Le fait que la personne visée par le contenu puisse immédiatement donner sa version des faits et de manière aussi visible que le message initial revêt donc une importance dans le cadre de l’analyse de ce qu’un « citoyen ordinaire » retiendra du message global véhiculé. Il est permis de se questionner si la conclusion de la Cour aurait été la même dans un contexte où le message initial eut été diffusé par l’entremise d’une plate-forme de diffusion traditionnelle ne permettant pas la relativisation des propos en temps réel.

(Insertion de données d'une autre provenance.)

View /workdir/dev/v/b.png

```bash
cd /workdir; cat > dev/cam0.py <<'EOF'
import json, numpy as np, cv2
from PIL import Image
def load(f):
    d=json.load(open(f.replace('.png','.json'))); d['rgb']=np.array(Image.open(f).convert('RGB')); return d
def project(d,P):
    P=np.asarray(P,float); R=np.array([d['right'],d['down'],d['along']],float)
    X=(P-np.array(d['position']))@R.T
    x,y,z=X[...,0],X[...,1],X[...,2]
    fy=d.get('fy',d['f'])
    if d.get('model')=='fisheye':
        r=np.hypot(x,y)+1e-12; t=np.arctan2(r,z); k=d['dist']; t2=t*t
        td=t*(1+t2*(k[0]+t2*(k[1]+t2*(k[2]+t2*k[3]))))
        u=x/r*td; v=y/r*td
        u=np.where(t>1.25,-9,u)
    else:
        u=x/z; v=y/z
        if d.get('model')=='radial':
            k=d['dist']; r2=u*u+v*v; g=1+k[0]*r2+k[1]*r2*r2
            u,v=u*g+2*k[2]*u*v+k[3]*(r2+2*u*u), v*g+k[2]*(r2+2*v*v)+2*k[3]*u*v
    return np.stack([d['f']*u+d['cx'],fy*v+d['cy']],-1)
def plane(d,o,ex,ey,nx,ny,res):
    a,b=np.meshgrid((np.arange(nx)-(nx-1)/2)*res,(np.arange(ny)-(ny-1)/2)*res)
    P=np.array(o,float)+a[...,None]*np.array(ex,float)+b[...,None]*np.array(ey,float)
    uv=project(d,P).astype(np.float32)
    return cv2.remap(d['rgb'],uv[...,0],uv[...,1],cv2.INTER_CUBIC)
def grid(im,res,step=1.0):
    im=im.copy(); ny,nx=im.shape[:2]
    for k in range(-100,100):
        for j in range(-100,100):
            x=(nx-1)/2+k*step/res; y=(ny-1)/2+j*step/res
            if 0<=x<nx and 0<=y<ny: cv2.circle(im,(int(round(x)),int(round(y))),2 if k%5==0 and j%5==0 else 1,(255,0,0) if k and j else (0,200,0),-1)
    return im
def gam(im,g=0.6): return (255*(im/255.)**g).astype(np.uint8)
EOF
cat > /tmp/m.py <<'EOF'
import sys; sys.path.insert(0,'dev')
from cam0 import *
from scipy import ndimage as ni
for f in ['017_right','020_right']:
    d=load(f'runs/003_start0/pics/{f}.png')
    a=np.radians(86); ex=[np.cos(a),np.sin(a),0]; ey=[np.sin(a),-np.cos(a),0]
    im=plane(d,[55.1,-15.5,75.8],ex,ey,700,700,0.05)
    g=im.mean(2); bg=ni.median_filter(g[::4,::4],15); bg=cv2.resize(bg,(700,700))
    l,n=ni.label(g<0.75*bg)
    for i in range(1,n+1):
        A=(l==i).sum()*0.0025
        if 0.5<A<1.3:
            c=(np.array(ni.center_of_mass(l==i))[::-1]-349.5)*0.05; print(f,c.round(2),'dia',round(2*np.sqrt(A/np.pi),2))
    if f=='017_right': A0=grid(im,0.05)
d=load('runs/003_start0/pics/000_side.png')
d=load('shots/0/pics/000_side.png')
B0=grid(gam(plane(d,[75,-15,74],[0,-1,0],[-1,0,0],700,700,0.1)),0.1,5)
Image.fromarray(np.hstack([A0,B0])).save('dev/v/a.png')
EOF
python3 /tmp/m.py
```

Ce constat fait par la juge Harvie dans le cadre de son analyse permet également de se questionner quant à la nécessité ou non de commenter des propos diffamatoires. En effet, la personne diffamée devrait-elle commenter le contenu problématique sur la même plate-forme et de manière aussi visible afin de contrebalancer dès que possible le message initial véhiculé? Certains seraient tentés de soutenir qu’en agissant ainsi, la personne visée tempère la portée du message diffamatoire et ce, avant que la portée de celui-ci ne se cristallise dans l’esprit du « citoyen ordinaire ». À cet égard, il est pertinent de rappeler que la victime d’un préjudice a l’obligation de minimiser son dommage en vertu de l’article 1479 du Code civil du Québec. Une personne souhaitant obtenir réparation pour un préjudice qui lui est causé doit démontrer qu’elle a pris les mesures raisonnables afin de minimiser ce dernier. Adopter le mutisme comme stratégie de communication dans ce contexte pourrait s’avérer ne pas être la meilleure solution à envisager sur le plan juridique.

Évidemment, certains pourraient vouloir soutenir la position inverse selon le contexte dans lequel s’inscrit la communication diffamatoire. On peut citer à cet égard l’exemple d’une publication anonyme sur la plate-forme Instagram. Réagir à ce type de publication est susceptible d’envoyer comme message au « citoyen ordinaire » que la publication diffamatoire revêt une certaine crédibilité, le principal intéressé ayant jugé opportun de la tempérer. D’autre part, commenter une publication diffamatoire est susceptible d’accroître la diffusion du message qu’elle contient en ce que plusieurs médias traditionnels rapportent régulièrement des allégations non vérifiées en mettant l’accent non pas sur celles-ci, mais sur l’existence d’une controverse d’intérêt public sévissant entre différentes parties prenantes[2]. Si le principal intéressé commente une publication dont l’intérêt public était au départ incertain, cela peut bien souvent envoyer aux médias traditionnels le message que la publication est finalement d’intérêt public en ce qu’il y a désormais débat entre plusieurs parties. Il est permis de soutenir que c’est peut-être en raison de cela que certaines personnalités québécoises ayant réagi aux dénonciations anonymes du mouvement « Moi aussi » ont vu leur histoire être davantage étalée dans les médias traditionnels que ceux qui se sont abstenus de commenter.

Bref, la décision Cliffe c. Allard rappelle l’importance dans tout dossier de diffamation de bien comprendre non seulement la portée du message véhiculé, mais également l’univers technologique dans lequel la diffusion de celui-ci s’inscrit.
 


 

[1] Prud’homme c. Prud’homme, 2002 CSC 85; Bou Malhab c. Diffusion Métromédia CMR inc., 2011 CSC 9; Proulx c. Martineau, 2015 QCCA 472; FTQ-Construction c. Lepage, 2016 QCCA1375; Bonneau c. RNC Média inc., 2017 QCCA 11; Radio-Canada c. Radio Sept-Îles, [1994] R.J.Q. 1811 (C.A.).

[2] Ce comportement s’inspire du tempérament apporté à la « repetition rule » par la « reportage rule », tel qu’énoncé par la Cour suprême du Canada dans Grant c. Torstar, 2009 CSC 61. Cet arrêt a cependant été rendu dans un contexte de common law et la Cour d’appel du Québec rappelle qu’il ne s’applique pas en droit de la responsabilité civile québécois quoiqu’il fournisse « des précisions intéressantes quant à la notion d’intérêt public », voir Société TVA inc. c. Marcotte, 2015 QCCA 1118, para. 103.